The students asked critical questions but seemed at the same time to be taking notes so perhaps they could pull the same shit someday. And certain things about the banker reminded Louise of Tiny, such as the way he ran his hand over his face when asked a hard question, and the self-centeredness of him: I did this, I did that, always I. This was Tiny through and through. She changed the channel and watched the Saladmaster man bashing frying pans together.
Louise then went out and got her overnight case from the car. She showered, washed her hair, brushed her teeth, and put on a cotton nightgown. She pulled the blankets off Dan’s bed and went out to sleep on the davenport. Later, when Dan came home, she sat up from a dream and said, “Just put her in a bucket.”
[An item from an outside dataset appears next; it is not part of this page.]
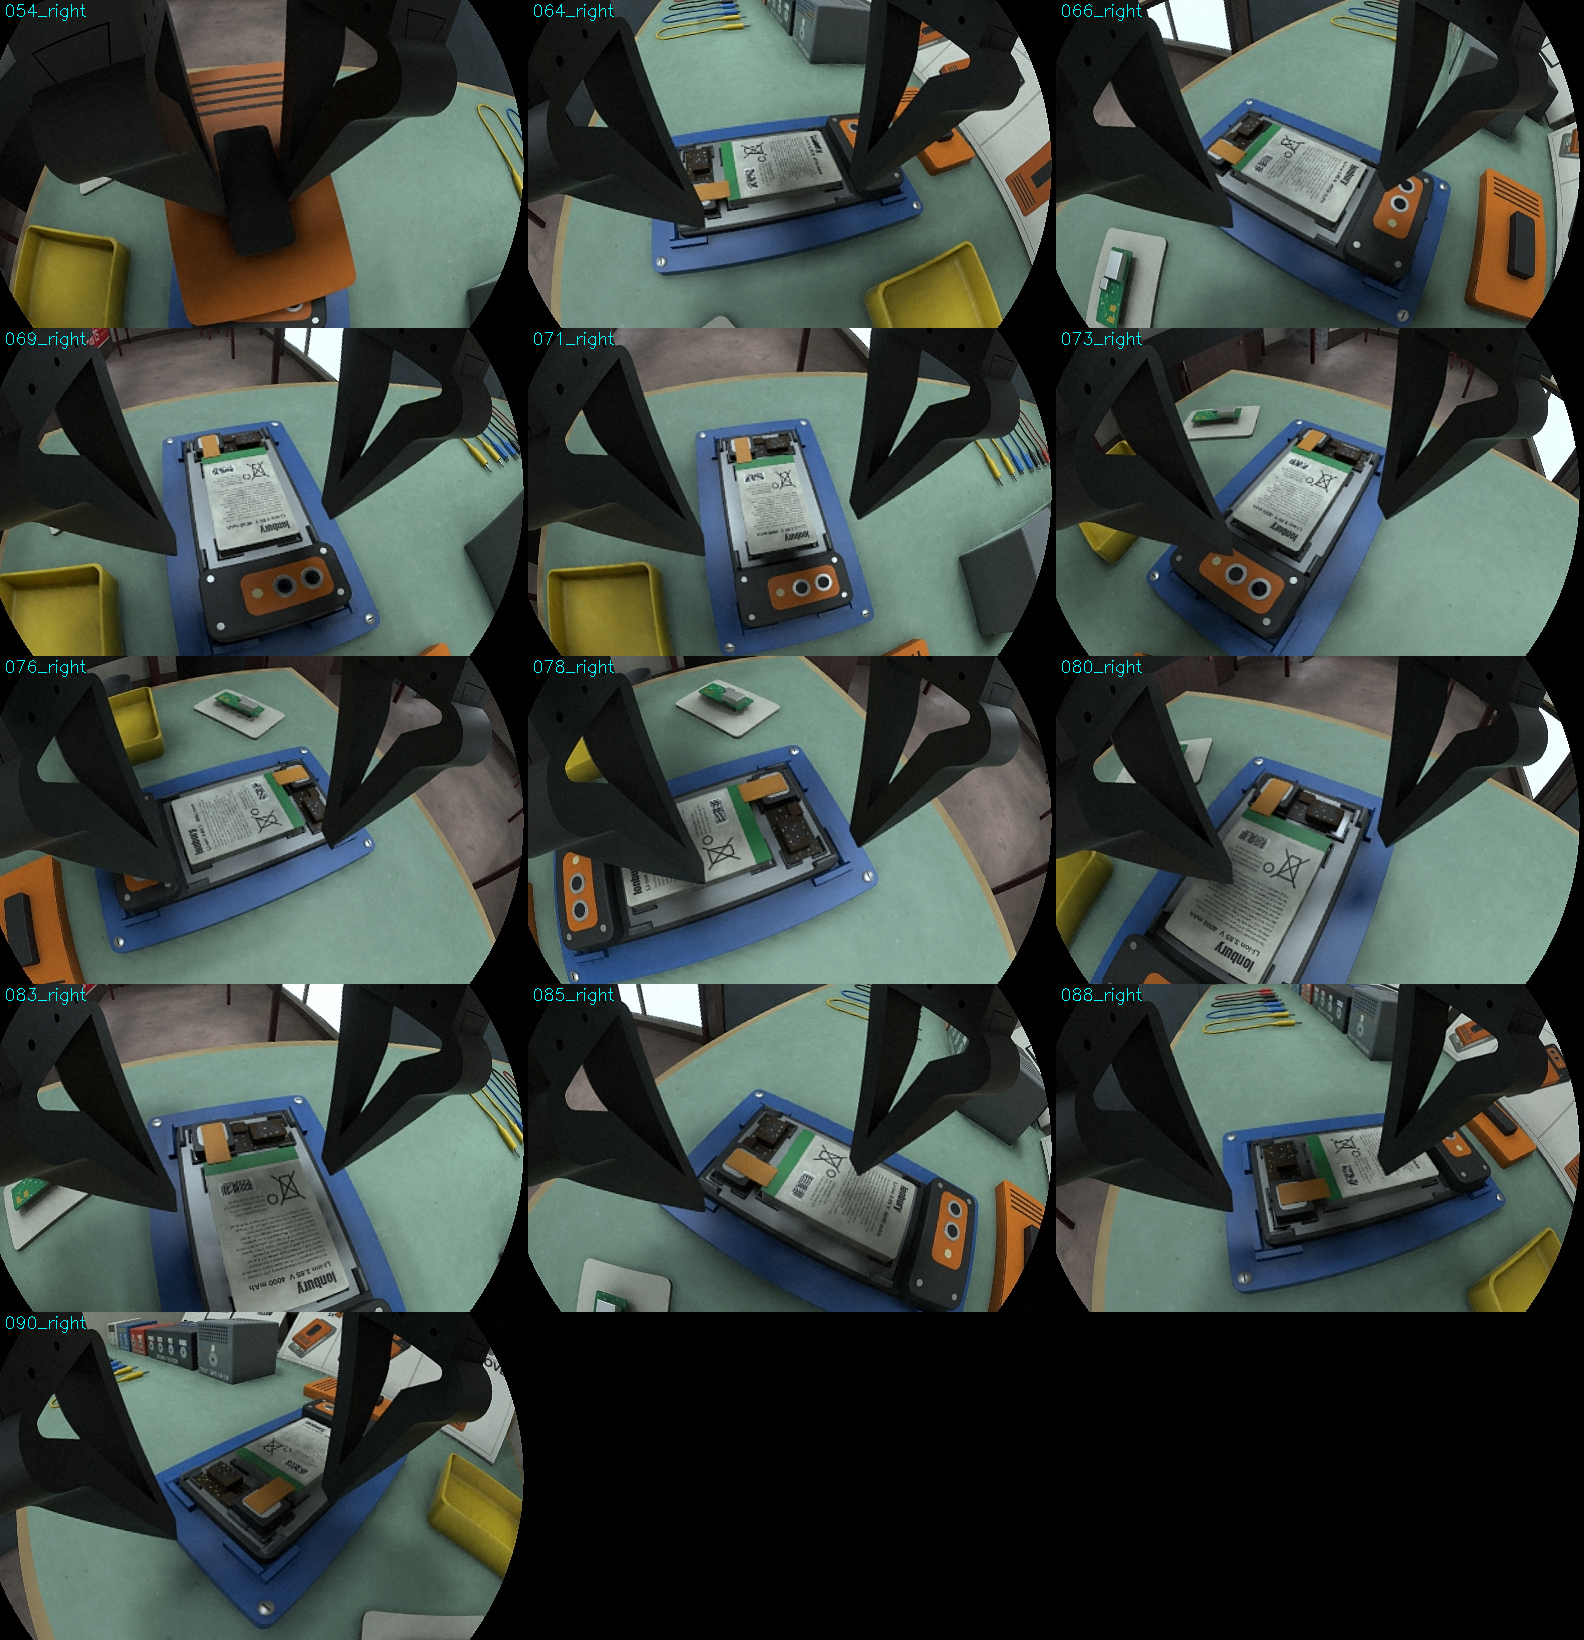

“It’s all right,” said Dan. He was in the kitchen washing his hands.
Louise swept the hair from her eyes. “I was dreaming,” she said.
“What about?”
“I was at the circus. They made me be a clown,” said Louise. “It was awful. What time is it?”
Dan looked at his watch without pausing in the washing of his hands. Louise felt like a scientist, observing his habits. “Two-thirty,” he said.
“I had to break the window,” said Louise.
“Yeah, I was so careful to write a note, I forgot to leave the key,” said Dan. He shut off the faucet and dried his hands slowly on a dishtowel.
“Well, was there an accident?” said Louise.
Dan came into the living room. “A guy hit a tree.”
“How is he?” said Louise.
Dan sat down in a low chair with a bottle of beer. The chair was close. Louise could have touched Dan’s forearm with her foot, except her foot was under a blanket. “Well, not very good,” he said.
Louise nodded and listened. Grafton can be very quiet in the middle of the night. “What’s it doing outside?” she said.